Charlie states that doing these not only helps with recovery from high intensity days, but that it develops your aerobic capacity in a much more effiecent manner than long distance running which will allow speed and power athletes to improve recovery rates between intense bouts of exercise (i.e. a basketball play).
how is your conditioning right now? can you play a whole game of basketball, full court, and not be dead tiered at the end? are you gasping for air/ heavily fatigued if you play a long time?
If so, then longer distances might not be too bad. they will improve endurance, and let you keep moving and pressuring your opponents.
HOWEVER, thew will hurt your quickness if you are already lean and somewhat quick. on the other hand, if you need to lose some substantial body fat, then the drop in weight from distance running will help make you faster. also, untrained individuals will probably see benefits in speed from just about anything. Im assuming you are not untrained. If you are Very quick, but dont have any staying power, then distance running might be helpful for that as well.
this topic is just too broad to give an answer like "cardio will make you slow"
Basketball requires a lot of physical qualities. endurance is one, explosive power is another. Make sure your program balances all the aspects of the game and put more emphasis on the weaker points.
Baller, yea they are interval sprints. They are just done at a pace much slower than what I think of when I hear interval sprints so I refer to them as tempos.
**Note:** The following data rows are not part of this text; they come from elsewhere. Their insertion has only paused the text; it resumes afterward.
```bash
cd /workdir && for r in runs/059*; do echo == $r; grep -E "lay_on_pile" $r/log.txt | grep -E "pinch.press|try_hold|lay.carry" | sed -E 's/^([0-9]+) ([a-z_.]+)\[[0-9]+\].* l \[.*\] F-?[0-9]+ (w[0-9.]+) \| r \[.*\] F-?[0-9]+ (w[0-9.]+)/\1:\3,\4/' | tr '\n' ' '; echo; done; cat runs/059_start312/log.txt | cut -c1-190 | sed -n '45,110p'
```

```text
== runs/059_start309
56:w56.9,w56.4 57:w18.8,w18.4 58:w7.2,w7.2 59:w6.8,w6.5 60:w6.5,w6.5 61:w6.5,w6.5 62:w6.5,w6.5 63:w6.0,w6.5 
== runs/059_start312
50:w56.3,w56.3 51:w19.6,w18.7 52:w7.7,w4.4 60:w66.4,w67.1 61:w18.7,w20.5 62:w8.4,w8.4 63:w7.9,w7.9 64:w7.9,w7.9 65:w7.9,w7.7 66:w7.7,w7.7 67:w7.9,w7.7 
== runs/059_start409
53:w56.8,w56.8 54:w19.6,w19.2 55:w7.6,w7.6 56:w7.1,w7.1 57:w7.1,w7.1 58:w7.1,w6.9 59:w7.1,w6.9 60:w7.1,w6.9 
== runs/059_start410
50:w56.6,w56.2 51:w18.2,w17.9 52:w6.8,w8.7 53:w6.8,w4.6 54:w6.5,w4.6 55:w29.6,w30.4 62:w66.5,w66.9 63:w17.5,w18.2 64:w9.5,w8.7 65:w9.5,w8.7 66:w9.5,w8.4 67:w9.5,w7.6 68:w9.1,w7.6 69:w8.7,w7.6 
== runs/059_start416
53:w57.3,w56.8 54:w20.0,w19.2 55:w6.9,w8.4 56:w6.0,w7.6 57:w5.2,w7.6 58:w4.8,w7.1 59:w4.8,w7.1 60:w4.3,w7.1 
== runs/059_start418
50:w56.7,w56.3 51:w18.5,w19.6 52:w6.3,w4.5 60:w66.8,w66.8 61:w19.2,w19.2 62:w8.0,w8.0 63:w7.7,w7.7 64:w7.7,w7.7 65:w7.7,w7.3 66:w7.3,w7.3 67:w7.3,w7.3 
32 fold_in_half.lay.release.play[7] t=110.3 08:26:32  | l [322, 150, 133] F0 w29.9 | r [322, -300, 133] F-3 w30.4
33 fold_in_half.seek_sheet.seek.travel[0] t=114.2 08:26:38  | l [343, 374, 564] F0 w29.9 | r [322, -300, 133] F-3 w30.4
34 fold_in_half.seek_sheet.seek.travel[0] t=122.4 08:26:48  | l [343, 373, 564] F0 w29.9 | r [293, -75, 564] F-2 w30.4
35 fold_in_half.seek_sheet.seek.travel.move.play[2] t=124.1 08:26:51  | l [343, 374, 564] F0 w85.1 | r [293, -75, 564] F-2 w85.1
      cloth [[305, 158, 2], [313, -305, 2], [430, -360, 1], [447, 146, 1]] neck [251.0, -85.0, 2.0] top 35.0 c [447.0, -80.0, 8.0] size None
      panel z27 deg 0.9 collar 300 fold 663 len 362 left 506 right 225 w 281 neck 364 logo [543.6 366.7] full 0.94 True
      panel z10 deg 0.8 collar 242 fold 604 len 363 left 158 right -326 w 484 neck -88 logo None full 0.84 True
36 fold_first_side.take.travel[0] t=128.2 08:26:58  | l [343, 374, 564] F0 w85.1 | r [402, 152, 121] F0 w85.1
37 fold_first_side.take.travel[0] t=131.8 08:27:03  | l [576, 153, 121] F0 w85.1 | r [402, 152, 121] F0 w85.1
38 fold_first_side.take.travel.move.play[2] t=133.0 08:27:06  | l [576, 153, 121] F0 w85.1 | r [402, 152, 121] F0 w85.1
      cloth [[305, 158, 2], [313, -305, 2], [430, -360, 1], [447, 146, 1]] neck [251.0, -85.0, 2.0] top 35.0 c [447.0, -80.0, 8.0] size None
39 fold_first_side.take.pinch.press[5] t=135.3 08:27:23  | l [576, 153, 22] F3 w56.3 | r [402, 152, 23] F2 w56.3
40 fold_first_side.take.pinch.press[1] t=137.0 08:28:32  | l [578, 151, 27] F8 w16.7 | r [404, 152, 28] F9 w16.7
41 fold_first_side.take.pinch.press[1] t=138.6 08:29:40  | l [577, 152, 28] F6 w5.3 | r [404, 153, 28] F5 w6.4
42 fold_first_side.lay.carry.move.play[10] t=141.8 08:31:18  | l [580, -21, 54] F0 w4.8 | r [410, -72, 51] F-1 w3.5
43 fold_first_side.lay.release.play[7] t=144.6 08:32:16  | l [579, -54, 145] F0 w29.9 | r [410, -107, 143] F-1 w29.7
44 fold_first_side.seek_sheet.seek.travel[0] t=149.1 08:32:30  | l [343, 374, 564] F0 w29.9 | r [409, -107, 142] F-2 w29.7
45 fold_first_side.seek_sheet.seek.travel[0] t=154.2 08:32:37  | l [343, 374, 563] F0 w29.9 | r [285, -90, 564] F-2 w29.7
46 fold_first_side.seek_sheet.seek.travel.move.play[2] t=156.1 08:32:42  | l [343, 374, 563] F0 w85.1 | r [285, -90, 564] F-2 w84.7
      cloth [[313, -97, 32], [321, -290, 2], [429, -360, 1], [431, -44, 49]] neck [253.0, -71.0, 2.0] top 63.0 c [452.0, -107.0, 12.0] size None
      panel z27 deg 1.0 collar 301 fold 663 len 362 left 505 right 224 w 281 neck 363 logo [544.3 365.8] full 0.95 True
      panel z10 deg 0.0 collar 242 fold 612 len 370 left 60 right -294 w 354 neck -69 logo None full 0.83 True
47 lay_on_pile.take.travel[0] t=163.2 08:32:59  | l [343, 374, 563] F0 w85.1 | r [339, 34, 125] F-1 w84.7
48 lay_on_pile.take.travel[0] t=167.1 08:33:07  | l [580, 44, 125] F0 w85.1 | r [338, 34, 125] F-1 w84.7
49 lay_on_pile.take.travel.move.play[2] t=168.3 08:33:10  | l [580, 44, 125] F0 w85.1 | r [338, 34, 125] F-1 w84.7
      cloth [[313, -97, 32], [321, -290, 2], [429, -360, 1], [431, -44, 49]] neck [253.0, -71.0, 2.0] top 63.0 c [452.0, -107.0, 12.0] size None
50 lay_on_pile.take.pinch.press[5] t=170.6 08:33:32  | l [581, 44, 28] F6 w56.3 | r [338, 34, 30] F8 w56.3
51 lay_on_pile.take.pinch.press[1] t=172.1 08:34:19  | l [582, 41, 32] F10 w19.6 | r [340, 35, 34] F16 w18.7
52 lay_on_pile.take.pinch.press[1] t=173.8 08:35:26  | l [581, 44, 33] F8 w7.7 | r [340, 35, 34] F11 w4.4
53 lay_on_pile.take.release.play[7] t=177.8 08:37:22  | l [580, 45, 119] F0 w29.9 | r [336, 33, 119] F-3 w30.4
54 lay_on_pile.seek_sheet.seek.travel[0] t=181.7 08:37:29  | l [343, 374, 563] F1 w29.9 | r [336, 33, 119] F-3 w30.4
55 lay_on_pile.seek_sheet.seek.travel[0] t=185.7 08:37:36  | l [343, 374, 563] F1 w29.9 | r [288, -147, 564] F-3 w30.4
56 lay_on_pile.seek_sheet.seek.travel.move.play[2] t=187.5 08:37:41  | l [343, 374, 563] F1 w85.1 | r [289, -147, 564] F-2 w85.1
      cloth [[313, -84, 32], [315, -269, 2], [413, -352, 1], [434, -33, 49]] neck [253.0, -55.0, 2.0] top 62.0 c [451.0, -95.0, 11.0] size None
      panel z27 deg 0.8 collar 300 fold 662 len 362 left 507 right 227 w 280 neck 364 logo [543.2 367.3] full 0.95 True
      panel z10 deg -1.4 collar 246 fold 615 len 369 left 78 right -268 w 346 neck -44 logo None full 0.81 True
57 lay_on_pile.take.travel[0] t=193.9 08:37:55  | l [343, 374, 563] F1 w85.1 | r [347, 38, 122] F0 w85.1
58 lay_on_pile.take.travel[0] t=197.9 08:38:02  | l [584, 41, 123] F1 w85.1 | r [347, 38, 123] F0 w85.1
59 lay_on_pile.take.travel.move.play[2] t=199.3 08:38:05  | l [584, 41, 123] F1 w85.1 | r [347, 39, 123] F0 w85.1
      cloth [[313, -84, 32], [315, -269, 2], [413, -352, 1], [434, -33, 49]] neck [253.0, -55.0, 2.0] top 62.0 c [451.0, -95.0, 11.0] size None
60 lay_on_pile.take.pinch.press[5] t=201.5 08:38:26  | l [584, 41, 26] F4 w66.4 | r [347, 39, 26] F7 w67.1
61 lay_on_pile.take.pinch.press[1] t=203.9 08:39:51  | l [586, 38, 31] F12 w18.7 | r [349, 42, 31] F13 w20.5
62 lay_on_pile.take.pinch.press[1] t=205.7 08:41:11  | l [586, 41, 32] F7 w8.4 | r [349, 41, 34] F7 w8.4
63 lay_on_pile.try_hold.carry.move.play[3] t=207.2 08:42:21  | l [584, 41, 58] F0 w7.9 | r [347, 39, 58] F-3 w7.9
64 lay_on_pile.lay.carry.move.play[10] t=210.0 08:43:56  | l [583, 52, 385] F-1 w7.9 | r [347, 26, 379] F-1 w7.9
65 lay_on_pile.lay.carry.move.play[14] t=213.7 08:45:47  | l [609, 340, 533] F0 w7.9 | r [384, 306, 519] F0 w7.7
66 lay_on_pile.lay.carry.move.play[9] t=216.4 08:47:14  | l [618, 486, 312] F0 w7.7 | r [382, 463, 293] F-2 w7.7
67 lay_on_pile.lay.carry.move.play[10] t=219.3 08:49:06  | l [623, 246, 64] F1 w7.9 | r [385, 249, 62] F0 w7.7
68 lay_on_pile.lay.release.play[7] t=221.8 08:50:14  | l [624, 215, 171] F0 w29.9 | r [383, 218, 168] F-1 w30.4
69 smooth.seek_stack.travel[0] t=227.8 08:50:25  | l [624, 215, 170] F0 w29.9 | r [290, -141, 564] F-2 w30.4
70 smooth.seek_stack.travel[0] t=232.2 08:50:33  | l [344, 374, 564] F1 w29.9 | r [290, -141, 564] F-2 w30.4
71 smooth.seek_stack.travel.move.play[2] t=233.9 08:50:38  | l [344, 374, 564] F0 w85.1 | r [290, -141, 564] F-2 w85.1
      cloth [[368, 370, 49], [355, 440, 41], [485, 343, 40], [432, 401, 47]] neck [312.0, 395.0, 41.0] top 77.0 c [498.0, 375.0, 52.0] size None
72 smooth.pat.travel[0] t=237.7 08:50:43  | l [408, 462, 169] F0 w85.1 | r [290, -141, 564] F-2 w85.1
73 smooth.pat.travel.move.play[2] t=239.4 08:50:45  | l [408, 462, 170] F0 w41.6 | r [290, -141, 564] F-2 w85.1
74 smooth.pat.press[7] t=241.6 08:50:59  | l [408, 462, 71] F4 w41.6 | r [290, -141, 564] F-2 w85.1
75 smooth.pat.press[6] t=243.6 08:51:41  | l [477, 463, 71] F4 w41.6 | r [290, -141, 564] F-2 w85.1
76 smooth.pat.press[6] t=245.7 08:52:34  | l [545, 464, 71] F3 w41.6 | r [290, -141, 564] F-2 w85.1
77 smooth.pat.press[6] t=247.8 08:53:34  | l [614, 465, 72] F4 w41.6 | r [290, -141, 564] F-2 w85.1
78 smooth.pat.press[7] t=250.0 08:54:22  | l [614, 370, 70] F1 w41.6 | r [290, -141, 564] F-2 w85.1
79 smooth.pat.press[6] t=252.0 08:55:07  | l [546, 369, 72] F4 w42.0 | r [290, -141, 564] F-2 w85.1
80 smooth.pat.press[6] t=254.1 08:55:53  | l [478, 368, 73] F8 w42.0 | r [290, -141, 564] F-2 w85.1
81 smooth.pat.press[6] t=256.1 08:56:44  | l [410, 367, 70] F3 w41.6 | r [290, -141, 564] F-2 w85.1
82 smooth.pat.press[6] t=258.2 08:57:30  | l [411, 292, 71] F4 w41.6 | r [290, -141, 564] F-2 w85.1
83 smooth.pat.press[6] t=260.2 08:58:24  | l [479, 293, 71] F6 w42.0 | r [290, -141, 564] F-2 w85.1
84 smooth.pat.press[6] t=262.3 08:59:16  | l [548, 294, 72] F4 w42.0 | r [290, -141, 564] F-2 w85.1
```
I would save your interval sprints (like what Defranco outlines in his article) for the high intensity days (on days you lift) and do tempos to help with recovery.
Baller, I am still not sure why you want to spend 30 minutes on Monday running, especially since Monday is a lift day. Further, why workout 6 days per week when you can get the same strength and conditioning benefits in 3? It is all about working smarter, not harder or more often.
My recommendation: 1) follow the lifting protocol your coach gave you: Whatever exercises, 3x/week, just don't take excessive rest between sets/exercises, not more than 30 seconds, preferrably less;
2) on those days, and ONLY those days, follow the lifting with High Intensity Interval Training (HIIT). You only need to complete ONE workout of HIIT per day to get maximum benefit. Here is all I would do if I were you: get 2-10lbs dumbells. Take one in each hand. Take a step for a deep lunge, keeping the dumbells at your side. As you stand, perform a front shoulder raise with both dumbells. Lower the dumbells as you take your next step and repeat. Do this as many times, in control and with good form, as you can for 20 seconds. Rest for precisely 10 seconds. This constitutes one set. Repeat for a total of 8 sets. You will be amazed at your heart rate and the amount of sweat.
Your anaerobic capacity will improve far better than running for 15 minutes x2.
Further, your body will get to recover on the off days and taking the weekend off will get you ready for another intense week of exercise. You will come back from the summer in far better shape than anyone else.
I have several other HIIT routines, with rsistance or not, that you can perform if you wish. I am currently developing an incredible vertical jump program for b'ballers and v'ballers. Should be published by Sept/Oct.
All the best this summer. Any questions, don't hesitate to ask.